DAVID A. STOFFERAHN, Judge
The compensation judge determined that the employee does not suffer from reflex sympathetic dystrophy (RSD) or complex regional pain syndrome (CRPS) as the result of her work injuries and denied the employee’s claim for medical treatment recommended for that diagnosis. The employee has appealed. We affirm.
The employee, Sara Willy, was employed by the employer, Northwest Airlines, as an airplane cleaner beginning in 1995. She suffered three work-related injuries to her left knee over the course of her employment, on April 22, 1997, December 1, 1998, and January 24, 1999. Subsequent to these injuries, the employee underwent extensive medical care, including eight surgical procedures and intensive mental health treatment. While all three injuries were admitted, claims for various benefits resulted in protracted litigation.[1]

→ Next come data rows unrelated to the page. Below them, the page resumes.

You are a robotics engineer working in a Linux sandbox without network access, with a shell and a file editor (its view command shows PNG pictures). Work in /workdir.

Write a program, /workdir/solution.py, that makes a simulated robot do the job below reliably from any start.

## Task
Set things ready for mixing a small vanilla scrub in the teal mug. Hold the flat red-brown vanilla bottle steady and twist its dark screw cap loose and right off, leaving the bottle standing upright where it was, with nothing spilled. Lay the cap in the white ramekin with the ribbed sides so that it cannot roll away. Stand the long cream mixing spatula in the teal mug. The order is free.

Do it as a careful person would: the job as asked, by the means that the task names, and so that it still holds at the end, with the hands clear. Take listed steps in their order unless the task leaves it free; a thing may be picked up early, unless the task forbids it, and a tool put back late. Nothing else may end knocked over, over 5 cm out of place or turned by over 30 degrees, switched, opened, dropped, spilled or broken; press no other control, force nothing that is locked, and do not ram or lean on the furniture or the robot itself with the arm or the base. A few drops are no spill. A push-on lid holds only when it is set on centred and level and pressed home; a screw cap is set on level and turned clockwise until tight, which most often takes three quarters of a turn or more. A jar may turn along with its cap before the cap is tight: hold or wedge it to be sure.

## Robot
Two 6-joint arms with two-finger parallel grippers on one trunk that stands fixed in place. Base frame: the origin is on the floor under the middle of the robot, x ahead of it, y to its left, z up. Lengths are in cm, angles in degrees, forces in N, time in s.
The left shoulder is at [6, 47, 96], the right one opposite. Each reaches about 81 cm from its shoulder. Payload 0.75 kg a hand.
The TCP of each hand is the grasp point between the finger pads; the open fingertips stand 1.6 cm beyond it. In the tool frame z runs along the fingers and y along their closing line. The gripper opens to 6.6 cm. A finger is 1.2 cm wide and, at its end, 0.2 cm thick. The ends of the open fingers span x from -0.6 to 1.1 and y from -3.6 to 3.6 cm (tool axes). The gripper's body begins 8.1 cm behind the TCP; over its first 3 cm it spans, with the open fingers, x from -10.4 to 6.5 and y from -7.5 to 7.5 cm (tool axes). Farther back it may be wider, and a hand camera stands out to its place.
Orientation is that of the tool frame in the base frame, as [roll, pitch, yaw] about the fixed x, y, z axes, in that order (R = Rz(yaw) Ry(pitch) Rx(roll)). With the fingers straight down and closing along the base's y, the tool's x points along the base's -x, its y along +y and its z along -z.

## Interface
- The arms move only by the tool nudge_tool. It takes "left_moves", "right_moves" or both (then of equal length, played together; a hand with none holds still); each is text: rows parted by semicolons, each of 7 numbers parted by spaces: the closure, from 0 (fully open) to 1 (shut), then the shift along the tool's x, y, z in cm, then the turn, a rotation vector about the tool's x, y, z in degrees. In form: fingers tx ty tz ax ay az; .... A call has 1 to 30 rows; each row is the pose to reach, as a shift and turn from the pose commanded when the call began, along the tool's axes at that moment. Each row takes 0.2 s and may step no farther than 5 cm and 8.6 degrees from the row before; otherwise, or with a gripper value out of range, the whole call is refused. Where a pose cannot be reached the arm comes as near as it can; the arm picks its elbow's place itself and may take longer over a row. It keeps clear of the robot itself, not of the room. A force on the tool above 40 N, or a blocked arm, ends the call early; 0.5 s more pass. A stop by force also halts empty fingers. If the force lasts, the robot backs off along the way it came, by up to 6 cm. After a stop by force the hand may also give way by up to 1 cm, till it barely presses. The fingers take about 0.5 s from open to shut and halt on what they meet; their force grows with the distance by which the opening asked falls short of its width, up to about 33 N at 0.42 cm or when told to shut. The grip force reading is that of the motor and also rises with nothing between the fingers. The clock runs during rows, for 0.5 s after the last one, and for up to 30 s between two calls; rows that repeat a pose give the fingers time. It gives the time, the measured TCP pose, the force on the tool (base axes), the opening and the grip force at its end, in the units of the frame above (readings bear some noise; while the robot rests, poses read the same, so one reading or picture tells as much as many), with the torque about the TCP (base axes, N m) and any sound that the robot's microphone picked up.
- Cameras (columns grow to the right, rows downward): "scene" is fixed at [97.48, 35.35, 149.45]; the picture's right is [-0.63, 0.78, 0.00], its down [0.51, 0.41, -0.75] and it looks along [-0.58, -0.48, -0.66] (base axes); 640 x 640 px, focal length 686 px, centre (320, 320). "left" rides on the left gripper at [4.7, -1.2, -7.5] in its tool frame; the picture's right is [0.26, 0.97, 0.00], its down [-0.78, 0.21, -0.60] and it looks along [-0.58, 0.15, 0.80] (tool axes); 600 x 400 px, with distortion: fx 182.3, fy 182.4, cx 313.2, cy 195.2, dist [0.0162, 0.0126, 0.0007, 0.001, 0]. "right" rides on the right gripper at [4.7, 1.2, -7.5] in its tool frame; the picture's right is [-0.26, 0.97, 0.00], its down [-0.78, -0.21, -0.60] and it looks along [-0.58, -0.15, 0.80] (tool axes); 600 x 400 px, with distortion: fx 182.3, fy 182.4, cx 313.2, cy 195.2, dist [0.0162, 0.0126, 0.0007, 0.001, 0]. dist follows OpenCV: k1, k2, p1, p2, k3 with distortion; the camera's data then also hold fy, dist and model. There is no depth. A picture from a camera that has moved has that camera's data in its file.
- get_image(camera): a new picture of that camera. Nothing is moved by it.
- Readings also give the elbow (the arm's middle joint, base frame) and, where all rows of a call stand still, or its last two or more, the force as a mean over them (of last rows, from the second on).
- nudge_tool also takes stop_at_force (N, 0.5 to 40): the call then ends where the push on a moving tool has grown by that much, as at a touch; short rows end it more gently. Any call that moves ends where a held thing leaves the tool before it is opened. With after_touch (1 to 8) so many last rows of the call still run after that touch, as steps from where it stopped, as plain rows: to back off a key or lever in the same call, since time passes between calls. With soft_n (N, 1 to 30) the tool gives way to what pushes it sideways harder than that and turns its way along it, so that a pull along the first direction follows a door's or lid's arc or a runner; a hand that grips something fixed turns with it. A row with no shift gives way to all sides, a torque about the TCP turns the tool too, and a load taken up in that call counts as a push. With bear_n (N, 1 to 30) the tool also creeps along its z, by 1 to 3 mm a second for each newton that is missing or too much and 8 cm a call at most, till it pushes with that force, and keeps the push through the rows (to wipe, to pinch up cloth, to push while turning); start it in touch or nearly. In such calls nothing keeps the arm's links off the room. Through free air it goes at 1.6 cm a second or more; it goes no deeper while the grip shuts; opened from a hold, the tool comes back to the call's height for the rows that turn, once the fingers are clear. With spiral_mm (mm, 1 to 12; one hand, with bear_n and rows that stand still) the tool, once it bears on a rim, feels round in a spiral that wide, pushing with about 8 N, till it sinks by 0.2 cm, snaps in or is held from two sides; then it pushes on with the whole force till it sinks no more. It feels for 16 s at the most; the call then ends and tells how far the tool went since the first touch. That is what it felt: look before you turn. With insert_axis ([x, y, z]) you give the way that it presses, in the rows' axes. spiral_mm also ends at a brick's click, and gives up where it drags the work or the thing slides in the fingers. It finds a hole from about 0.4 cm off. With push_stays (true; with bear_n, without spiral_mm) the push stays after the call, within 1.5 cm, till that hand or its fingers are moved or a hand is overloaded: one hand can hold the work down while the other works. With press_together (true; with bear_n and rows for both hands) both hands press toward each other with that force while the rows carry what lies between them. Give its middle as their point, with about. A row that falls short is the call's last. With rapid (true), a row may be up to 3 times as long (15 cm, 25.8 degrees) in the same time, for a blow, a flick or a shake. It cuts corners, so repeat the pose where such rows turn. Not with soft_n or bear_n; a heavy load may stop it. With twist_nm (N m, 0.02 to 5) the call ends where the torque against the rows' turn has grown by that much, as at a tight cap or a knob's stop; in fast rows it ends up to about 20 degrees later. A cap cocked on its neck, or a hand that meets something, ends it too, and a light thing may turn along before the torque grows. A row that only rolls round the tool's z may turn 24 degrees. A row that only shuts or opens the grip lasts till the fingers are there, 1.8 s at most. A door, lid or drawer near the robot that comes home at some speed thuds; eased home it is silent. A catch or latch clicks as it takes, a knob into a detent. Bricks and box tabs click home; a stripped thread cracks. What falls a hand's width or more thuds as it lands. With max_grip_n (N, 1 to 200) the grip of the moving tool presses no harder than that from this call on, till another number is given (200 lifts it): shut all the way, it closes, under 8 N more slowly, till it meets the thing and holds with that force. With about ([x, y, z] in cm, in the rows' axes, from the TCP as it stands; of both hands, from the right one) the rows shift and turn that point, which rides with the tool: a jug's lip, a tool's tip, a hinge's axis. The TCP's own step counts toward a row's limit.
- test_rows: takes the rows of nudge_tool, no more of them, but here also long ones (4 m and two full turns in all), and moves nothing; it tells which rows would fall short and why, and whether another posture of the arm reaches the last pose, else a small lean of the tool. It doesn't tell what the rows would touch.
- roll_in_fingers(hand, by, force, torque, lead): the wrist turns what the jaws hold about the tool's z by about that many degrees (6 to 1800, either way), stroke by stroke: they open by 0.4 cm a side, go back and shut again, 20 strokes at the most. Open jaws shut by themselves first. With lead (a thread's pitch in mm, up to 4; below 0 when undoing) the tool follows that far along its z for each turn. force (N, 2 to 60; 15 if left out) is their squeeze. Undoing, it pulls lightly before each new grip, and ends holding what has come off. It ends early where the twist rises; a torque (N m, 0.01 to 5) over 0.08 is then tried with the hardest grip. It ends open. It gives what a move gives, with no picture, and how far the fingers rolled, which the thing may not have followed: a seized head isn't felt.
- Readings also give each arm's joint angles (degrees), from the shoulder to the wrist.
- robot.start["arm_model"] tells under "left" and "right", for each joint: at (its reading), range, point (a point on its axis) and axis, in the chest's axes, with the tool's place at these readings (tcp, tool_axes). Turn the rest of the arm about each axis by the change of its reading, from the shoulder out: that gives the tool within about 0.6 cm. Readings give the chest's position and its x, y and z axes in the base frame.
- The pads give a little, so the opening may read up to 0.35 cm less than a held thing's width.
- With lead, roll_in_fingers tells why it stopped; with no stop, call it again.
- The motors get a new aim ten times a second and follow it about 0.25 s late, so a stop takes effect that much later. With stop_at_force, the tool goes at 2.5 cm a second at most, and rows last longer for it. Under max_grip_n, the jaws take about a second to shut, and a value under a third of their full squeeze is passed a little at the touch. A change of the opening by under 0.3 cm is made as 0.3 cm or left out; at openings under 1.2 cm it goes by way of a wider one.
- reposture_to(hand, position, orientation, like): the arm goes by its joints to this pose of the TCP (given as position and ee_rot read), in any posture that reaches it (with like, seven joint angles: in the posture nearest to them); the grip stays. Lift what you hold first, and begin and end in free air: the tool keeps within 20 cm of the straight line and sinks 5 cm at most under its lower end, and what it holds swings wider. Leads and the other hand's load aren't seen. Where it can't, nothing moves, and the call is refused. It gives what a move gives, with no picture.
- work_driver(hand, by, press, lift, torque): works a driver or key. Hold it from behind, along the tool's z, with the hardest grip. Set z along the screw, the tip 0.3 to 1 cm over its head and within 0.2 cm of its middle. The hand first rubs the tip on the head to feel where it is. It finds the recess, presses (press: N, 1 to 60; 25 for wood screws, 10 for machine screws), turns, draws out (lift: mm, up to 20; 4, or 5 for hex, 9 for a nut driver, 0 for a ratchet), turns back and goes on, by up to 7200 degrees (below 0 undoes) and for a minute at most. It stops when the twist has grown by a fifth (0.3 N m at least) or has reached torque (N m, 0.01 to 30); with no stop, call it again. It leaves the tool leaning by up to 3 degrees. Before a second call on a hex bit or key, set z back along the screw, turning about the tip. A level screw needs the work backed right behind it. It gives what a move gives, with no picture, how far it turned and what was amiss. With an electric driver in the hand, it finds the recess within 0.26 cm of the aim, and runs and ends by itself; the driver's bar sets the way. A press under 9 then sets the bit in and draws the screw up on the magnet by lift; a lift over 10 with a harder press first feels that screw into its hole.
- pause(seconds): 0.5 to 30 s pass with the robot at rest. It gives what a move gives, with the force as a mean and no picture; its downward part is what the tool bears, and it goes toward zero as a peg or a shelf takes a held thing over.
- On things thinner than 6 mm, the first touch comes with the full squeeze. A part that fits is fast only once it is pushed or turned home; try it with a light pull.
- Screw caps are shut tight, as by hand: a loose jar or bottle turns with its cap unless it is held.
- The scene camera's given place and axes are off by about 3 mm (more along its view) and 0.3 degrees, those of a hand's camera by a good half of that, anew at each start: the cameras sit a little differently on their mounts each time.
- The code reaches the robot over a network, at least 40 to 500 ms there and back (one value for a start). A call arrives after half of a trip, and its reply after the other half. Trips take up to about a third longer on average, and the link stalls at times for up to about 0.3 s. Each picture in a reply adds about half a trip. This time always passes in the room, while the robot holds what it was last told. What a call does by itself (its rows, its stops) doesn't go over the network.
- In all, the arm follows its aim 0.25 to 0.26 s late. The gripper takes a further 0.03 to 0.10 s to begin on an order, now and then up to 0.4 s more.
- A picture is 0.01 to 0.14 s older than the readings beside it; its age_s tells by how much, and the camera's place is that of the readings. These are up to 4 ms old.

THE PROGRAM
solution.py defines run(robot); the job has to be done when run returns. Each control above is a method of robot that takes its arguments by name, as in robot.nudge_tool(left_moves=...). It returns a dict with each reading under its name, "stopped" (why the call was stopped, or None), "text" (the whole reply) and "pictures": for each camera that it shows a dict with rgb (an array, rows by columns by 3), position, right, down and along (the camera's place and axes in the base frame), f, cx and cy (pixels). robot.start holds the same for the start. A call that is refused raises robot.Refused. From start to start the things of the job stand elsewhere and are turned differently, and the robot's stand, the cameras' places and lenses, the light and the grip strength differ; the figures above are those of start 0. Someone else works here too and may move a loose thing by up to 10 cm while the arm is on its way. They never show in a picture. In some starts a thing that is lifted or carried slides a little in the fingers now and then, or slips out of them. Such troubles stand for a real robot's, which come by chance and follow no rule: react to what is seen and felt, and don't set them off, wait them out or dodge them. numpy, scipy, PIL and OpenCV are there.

At issue in Ms. Willy’s current appeal before this court is whether she suffers from CRPS/RSD and the compensability of treatment recommended by her treating physician. With respect as to how this claim has developed procedurally, in Findings and Order dated July 25, 2003, it was determined that the employee had CRPS/RSD of the left leg. In Findings and Order dated February 23, 2010, it was determined that the employee no longer had CRPS/RSD. This later determination was not appealed.[2]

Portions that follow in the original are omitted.